I made my third pilgrimage last night to my friend Marty’s annual Thanksgiving eve party, a New York tradition for about 10 years. Marty lives across from the Museum of Natural History, on the ground floor, and takes advantage of this location to host a balloon-inflating gathering, providing libations and good cheer as the Macy’s menagerie takes shape outside. The event is intended for his kids and their friends, but is attended by children of all ages. Marty’s family spends weeks baking and preparing, and all food groups are covered—there are chocolate chip cookies, peanut butter cookies, brownies, blondies, Raisinettes, and jelly beans.

It is possible that Marty’s party may lack the solemnity and reverence of other Thanksgiving rituals, that it may bear mute witness to the crass commercialization of a potentially profound and pensive holiday, but it is hard to deny the Americanness of the whole thing, as tens of thousands of people pass along the sidewalk, jostling for a chance to view a supersized Ronald McDonald or Shrek or Kermit (who, truth be told, looked somewhat green around the gills, hunched over as if sick from too much merry-making.). Then again, this argument might be easier to make if most of the rest of the balloons weren’t based on Japanese cartoon characters.

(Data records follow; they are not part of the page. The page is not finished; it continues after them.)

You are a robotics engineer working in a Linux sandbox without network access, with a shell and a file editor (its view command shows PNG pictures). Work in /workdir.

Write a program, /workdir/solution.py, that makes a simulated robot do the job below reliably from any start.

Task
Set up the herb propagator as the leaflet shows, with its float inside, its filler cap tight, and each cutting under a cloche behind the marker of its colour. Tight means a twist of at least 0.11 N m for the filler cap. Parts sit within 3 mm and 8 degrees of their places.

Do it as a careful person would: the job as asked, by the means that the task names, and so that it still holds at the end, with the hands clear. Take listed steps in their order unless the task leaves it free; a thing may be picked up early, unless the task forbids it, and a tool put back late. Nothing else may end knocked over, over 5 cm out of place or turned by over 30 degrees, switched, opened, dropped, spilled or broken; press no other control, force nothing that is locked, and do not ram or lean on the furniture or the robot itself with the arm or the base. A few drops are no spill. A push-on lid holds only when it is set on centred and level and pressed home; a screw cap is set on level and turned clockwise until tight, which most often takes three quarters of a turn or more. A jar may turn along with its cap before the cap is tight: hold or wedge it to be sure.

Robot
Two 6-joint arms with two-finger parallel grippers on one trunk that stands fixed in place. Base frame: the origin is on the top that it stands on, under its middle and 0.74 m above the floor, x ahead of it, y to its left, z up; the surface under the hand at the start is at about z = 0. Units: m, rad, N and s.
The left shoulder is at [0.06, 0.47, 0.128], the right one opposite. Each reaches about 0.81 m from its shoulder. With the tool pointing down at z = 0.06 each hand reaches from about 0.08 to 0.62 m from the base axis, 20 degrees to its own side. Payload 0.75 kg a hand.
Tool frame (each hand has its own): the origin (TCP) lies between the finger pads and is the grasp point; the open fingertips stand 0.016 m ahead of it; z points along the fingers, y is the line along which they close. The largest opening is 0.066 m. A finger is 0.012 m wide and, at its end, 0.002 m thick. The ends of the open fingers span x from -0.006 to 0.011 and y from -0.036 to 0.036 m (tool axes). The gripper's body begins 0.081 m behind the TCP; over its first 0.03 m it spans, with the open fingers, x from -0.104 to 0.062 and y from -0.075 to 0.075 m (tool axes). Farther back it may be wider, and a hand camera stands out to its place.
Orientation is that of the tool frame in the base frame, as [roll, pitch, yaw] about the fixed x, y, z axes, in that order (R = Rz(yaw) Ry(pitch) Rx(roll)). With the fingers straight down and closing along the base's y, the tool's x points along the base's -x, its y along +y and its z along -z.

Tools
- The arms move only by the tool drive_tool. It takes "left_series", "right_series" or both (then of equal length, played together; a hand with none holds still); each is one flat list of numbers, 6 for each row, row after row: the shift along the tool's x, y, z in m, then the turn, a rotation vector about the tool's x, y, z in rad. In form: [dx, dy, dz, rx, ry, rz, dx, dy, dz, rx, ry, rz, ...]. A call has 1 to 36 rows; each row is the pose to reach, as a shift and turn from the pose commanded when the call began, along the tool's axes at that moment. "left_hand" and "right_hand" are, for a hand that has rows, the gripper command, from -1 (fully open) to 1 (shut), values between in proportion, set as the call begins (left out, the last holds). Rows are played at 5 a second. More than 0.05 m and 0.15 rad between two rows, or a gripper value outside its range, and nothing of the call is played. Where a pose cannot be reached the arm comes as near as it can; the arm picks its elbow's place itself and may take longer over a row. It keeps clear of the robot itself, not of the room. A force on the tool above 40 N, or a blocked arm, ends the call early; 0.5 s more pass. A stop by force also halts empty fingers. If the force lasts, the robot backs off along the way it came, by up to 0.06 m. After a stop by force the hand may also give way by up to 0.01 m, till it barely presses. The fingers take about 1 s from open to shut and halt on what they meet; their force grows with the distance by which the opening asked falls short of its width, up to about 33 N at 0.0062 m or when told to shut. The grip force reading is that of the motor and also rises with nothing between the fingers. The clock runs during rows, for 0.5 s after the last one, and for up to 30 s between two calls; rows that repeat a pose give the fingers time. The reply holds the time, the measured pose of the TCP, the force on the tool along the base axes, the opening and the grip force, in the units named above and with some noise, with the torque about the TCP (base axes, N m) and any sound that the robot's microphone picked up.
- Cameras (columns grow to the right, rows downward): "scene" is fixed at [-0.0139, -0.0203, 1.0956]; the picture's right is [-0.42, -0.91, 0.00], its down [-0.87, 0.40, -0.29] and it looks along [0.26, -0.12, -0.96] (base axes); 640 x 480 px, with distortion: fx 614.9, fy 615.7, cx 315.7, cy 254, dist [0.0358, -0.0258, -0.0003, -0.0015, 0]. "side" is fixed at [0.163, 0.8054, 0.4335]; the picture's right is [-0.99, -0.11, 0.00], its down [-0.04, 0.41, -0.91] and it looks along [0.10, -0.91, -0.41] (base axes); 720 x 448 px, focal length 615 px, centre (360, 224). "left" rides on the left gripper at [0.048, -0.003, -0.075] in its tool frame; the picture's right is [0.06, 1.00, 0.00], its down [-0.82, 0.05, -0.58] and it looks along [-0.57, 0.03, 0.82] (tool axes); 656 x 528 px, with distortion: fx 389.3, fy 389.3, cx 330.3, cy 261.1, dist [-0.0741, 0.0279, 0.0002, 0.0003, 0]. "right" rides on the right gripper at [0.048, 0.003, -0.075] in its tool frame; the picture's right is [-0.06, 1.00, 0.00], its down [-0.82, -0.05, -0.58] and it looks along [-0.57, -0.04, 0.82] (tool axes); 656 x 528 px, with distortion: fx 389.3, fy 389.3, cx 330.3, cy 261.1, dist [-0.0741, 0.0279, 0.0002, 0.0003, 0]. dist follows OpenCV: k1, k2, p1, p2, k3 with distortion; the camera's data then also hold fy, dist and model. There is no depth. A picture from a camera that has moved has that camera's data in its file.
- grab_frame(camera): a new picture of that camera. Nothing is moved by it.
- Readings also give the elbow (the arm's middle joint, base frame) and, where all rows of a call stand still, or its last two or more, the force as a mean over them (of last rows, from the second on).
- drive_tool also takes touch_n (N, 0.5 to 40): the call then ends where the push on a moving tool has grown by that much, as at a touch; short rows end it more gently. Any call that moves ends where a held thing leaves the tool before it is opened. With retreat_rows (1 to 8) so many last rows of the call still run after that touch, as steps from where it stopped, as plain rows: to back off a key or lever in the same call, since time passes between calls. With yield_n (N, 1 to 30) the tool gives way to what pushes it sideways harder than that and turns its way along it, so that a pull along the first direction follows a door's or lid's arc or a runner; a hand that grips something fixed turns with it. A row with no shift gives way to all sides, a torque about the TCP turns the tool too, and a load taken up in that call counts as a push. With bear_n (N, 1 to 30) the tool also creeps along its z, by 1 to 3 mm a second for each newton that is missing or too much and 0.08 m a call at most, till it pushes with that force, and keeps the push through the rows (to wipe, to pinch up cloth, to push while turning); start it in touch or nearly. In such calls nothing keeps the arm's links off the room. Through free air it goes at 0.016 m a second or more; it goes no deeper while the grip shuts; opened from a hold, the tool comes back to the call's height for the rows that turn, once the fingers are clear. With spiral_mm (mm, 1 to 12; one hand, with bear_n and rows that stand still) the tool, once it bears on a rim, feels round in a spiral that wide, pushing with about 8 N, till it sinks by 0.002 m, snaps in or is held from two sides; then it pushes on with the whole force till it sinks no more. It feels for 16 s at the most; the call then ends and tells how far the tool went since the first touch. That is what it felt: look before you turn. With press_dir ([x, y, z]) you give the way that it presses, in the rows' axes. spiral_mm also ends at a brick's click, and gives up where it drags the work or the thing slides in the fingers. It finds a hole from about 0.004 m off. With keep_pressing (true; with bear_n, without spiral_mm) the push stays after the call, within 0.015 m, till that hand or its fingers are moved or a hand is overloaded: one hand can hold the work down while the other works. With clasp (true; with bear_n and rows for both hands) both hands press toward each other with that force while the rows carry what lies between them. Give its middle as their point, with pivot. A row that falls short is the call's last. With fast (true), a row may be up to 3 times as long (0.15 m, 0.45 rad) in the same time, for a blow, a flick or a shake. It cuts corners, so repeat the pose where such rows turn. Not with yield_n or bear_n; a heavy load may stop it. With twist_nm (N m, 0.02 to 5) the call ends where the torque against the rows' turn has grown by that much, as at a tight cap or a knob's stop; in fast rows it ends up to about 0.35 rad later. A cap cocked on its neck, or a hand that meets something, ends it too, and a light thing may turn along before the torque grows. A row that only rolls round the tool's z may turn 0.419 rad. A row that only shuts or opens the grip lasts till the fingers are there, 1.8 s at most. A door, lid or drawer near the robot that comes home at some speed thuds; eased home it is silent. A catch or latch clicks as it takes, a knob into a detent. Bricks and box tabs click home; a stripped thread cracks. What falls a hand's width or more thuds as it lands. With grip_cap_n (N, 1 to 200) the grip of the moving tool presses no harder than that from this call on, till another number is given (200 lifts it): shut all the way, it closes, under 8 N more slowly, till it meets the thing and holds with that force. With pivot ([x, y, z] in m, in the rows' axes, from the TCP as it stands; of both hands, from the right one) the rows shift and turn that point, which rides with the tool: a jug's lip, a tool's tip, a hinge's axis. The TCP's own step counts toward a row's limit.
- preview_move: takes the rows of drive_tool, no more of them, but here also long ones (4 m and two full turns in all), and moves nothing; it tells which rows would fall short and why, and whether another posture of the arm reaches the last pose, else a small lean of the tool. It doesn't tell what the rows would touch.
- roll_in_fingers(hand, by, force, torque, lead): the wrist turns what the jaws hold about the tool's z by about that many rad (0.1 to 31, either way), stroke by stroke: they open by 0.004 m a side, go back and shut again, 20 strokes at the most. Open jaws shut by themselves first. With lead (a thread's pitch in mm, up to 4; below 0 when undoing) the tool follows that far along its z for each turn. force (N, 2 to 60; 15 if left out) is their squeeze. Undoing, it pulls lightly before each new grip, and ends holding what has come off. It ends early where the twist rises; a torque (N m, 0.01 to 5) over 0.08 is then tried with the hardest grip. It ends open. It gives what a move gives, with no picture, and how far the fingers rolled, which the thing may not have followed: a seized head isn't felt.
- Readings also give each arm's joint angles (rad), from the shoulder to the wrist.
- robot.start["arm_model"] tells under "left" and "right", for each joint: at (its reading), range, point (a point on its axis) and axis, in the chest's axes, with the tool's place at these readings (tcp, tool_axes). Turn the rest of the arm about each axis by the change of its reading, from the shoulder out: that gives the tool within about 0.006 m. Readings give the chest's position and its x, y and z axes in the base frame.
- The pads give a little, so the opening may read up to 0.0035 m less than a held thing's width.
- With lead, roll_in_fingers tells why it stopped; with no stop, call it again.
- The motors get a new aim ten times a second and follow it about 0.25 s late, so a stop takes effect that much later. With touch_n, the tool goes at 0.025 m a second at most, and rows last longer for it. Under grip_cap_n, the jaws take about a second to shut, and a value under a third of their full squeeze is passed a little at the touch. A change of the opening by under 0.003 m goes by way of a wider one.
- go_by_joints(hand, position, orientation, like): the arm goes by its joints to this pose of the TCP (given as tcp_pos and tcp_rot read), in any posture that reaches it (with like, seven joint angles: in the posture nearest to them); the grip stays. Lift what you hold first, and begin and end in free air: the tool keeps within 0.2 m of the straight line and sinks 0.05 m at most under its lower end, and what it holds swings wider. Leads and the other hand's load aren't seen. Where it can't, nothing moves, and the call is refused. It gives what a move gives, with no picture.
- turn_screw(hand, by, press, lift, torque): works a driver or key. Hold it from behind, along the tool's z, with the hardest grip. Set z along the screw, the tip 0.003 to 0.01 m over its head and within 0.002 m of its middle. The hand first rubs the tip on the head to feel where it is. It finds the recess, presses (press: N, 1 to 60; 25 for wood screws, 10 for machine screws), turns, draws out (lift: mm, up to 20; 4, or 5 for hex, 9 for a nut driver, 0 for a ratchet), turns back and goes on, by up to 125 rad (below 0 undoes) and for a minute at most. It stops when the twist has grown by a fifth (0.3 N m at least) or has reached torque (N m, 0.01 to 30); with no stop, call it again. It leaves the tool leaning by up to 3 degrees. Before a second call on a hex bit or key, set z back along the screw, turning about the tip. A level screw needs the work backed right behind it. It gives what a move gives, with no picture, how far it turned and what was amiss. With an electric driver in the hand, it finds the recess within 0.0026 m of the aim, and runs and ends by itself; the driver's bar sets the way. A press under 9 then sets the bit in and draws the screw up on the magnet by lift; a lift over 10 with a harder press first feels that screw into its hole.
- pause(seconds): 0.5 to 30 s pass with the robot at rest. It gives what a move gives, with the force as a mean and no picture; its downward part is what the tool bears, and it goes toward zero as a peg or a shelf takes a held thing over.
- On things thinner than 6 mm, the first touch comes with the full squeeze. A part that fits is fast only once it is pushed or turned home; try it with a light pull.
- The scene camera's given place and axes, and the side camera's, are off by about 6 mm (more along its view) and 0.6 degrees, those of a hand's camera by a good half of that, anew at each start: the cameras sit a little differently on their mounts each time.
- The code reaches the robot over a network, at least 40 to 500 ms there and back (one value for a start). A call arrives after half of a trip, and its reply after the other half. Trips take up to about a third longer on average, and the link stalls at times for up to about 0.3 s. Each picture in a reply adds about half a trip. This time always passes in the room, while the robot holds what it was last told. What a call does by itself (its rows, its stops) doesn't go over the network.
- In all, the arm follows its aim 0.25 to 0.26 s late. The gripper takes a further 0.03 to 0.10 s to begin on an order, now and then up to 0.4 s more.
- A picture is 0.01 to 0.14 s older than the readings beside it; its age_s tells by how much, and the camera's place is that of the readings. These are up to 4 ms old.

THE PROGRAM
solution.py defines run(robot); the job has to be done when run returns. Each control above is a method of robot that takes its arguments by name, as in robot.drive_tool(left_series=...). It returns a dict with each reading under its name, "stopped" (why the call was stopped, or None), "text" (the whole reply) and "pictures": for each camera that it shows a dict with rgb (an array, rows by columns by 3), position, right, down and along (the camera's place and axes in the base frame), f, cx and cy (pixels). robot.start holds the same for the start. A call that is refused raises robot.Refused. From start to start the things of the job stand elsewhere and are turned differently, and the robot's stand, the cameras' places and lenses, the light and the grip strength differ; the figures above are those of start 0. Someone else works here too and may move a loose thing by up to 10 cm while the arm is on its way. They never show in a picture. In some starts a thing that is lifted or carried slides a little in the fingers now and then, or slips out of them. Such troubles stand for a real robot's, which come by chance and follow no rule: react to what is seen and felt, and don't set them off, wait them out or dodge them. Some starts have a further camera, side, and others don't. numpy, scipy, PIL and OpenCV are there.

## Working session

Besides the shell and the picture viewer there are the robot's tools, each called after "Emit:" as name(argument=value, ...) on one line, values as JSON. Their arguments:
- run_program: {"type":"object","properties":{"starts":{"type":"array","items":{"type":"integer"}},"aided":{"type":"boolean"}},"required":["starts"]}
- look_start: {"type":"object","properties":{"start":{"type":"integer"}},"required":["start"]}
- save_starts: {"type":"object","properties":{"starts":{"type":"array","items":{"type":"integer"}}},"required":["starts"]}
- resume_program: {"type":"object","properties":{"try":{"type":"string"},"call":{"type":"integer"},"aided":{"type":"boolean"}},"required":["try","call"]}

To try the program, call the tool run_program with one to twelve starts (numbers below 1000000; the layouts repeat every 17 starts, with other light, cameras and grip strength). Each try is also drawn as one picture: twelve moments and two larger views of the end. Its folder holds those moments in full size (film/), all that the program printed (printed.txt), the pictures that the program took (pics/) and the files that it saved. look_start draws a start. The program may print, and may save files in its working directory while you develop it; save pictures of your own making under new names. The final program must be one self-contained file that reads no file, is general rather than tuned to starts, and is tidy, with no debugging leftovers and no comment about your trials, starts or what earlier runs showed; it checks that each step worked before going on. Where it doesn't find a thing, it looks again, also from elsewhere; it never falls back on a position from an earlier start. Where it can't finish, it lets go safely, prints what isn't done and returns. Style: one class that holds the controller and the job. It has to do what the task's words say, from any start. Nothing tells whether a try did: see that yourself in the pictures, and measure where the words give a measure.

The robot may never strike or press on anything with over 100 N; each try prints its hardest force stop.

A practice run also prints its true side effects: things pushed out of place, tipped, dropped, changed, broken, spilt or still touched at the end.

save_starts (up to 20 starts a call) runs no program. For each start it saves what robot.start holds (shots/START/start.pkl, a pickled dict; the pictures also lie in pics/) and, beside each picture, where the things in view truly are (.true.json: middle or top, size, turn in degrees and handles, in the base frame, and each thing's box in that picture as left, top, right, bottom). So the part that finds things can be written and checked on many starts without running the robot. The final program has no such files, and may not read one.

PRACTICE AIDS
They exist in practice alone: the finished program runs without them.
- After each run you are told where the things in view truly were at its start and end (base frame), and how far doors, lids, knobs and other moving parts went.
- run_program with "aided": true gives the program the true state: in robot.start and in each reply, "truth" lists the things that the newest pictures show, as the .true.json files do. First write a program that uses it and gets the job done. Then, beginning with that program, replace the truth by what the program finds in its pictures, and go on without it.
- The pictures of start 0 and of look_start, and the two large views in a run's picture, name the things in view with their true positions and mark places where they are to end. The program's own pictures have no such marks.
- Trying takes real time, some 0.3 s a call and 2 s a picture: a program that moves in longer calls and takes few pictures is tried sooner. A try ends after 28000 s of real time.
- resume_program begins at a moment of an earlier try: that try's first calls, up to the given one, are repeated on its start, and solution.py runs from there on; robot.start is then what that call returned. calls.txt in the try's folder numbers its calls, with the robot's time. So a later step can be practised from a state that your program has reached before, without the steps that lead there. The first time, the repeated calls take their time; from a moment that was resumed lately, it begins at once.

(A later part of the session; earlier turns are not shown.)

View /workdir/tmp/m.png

Still, it is what it is. The Puritans may have had intellectual rigor and iron discipline, but we have cable TV.  And don’t forget—at the first Thanksgiving, the early settlers basically ordered out Indian food. I suppose we should keep this in mind today as we plumb the true meaning of Thanksgiving by eating way too much food and watching way too much football. Sic transit gloria mundi.

Images by Larry Weinberg.

Posted by Larry Weinberg on November 26, 2009 | Comments (0)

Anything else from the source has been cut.